Print version ISSN 0100-204X

Pesq. agropec. bras. vol.47 no.9 Brasília Sept. 2012

http://dx.doi.org/10.1590/S0100-204X2012000900012 

REMOTE SENSING

 

Cropland area estimates using Modis NDVI time series in the state of Mato Grosso, Brazil

 

Estimativa de área agrícola por meio de séries temporais Modis NDVI no Estado do Mato Grosso

 

 

Daniel de Castro VictoriaI; Adriano Rolim da PazII; Alexandre Camargo CoutinhoIII; Jude KastensIV; J. Christopher BrownV

IEmbrapa Monitoramento por Satélite, Avenida Soldado Passarinho, nº 303, Fazenda Chapadão, CEP 13070‑115 Campinas, SP, Brazil. E‑mail: daniel@cnpm.embrapa.br
IIUniversidade Federal da Paraíba, Centro de Tecnologia, Departamento de Engenharia Civil e Ambiental, Campus Universitário I, CEP 58051‑900 João Pessoa, PB, Brazil. E‑mail: adrianorpaz@yahoo.com.br
IIIEmbrapa Informática Agropecuária, Caixa Postal 6041, CEP 13083‑886 Campinas, SP, Brazil. E‑mail: alex@cnptia.embrapa.br
IVKansas Applied Remote Sensing, Higuchi Hall, 2101 Constant Avenue, 66047‑3759 Lawrence, KS, EUA. E‑mail: jkastens@ku.edu
VUniversity of Kansas, Department of Geography and the Environmental Studies Program, 1475 Jayhawk Blvd., 223, 66045‑7613 Lawrence, Kansas, EUA. E‑mail: jcbrown2@ku.edu

 

 


ABSTRACT

The objective of this work was to evaluate a simple, semi‑automated methodology for mapping cropland areas in the state of Mato Grosso, Brazil. A Fourier transform was applied over a time series of vegetation index products from the moderate resolution imaging spectroradiometer (Modis) sensor. This procedure allows for the evaluation of the amplitude of the periodic changes in vegetation response through time and the identification of areas with strong seasonal variation related to crop production. Annual cropland masks from 2006 to 2009 were generated and municipal cropland areas were estimated through remote sensing. We observed good agreement with official statistics on planted area, especially for municipalities with more than 10% of cropland cover (R2 = 0.89), but poor agreement in municipalities with less than 5% crop cover (R2 = 0.41). The assessed methodology can be used for annual cropland mapping over large production areas in Brazil.

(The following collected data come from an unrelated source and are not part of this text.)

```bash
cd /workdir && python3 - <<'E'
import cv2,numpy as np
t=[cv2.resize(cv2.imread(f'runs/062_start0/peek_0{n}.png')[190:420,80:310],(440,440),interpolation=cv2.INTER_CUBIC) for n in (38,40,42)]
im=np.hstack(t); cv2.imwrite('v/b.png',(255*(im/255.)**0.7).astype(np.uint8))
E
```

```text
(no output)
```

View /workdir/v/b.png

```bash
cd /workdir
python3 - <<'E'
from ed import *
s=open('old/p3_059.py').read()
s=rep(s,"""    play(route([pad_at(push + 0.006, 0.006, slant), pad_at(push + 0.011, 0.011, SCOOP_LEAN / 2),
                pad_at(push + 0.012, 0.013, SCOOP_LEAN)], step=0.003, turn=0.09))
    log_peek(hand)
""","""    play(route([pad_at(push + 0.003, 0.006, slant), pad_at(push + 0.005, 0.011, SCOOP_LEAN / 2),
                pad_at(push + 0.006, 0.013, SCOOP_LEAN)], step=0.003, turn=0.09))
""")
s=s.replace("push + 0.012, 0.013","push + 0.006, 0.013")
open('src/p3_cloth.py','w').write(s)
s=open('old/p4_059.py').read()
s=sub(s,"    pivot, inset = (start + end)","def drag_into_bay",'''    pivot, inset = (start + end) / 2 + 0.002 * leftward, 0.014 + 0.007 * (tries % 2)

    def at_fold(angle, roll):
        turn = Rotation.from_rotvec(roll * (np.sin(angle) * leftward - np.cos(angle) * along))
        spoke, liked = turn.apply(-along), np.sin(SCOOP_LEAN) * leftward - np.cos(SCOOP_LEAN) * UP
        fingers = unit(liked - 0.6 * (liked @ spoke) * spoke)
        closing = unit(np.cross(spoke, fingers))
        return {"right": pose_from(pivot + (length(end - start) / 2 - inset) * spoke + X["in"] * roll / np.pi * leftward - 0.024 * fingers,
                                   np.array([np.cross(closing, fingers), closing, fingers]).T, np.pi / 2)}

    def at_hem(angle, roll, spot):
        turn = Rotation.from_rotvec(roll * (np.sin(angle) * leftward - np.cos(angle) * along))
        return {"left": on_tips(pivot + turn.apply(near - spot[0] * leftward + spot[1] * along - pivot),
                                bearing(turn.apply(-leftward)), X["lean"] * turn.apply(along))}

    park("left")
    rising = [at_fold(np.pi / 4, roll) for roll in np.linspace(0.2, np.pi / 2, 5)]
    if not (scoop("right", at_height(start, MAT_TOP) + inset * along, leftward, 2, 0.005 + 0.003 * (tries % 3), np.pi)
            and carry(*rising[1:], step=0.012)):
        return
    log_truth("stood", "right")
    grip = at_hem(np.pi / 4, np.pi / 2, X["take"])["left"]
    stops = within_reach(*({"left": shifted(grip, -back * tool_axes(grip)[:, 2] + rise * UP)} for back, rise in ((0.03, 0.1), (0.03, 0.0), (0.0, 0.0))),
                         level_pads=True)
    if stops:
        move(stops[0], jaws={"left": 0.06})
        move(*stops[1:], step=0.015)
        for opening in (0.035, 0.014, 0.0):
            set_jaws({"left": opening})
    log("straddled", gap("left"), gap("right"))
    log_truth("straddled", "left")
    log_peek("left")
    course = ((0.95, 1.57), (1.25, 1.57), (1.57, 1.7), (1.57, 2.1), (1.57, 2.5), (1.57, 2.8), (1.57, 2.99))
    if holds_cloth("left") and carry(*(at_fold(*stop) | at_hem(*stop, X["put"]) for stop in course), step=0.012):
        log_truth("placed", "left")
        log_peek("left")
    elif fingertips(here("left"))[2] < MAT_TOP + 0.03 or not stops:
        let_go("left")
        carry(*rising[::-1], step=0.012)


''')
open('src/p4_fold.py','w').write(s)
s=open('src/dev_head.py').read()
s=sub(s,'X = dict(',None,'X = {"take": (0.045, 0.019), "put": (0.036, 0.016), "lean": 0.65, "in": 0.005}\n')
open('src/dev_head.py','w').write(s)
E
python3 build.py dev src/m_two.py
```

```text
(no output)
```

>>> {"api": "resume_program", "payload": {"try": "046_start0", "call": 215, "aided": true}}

Index terms: cropland masks, cultivated area, Fourier, vegetation index.


RESUMO

O objetivo deste trabalho foi avaliar um método simples, semiautomatizado, para o mapeamento de áreas agrícolas no Estado do Mato Grosso. A transformada de Fourier foi aplicada sobre séries temporais de produtos dos índices de vegetação do sensor "moderate resolution imaging spectroradiometer" (Modis). Este procedimento permite avaliar a amplitude das alterações periódicas da resposta da vegetação no tempo e identificar áreas com forte variação sazonal relacionadas à produção agrícola. Foram geradas máscaras anuais das áreas agrícolas de 2006 a 2009 e feitas estimativas de área cultivada em cada município, por sensoriamento remoto. Houve boa concordância com dados oficiais de área plantada, principalmente para municípios com mais de 10% de área agrícola (R2 = 0,89), mas baixa concordância para municípios com menos de 5% de área agrícola (R2 = 0,41). A metodologia avaliada pode ser utilizada para o mapeamento anual de áreas agrícolas extensas nos grandes centros produtores do Brasil.

Termos para indexação: máscara de culturas, área cultivada, Fourier, índice de vegetação.


 

 

Introduction

Given the large extent of Brazilian agricultural activity and its economic importance in both national and international markets, the development and implementation of systematic crop area monitoring and mapping tools is of fundamental importance for the country. This system could be used to supply precise and up‑to‑date information for many agricultural related topics, such as commodity price definitions, crop forecasts, and the establishment of public policies. Moreover, systematic crop area monitoring could improve the acceptance of Brazilian products in the international market, since it would supply information on the environmental impacts of agricultural production.

Currently, annual Brazilian cropland statistics are based primarily on municipal‑level data of the Instituto Brasileiro de Geografia e Estatística (IBGE), which is in contact with the main producers and agricultural agents of each municipality. This process requires an intricate interaction among several institutions, from local and municipal to state and national levels, in order to obtain valuable statistics, such as planted area, crop production, and monetary value for different crops at the municipal level (Produção agrícola municipal, 2010). Cropland mapping through remote sensing could complement official statistics, generating annual cropland maps along with planted area estimates.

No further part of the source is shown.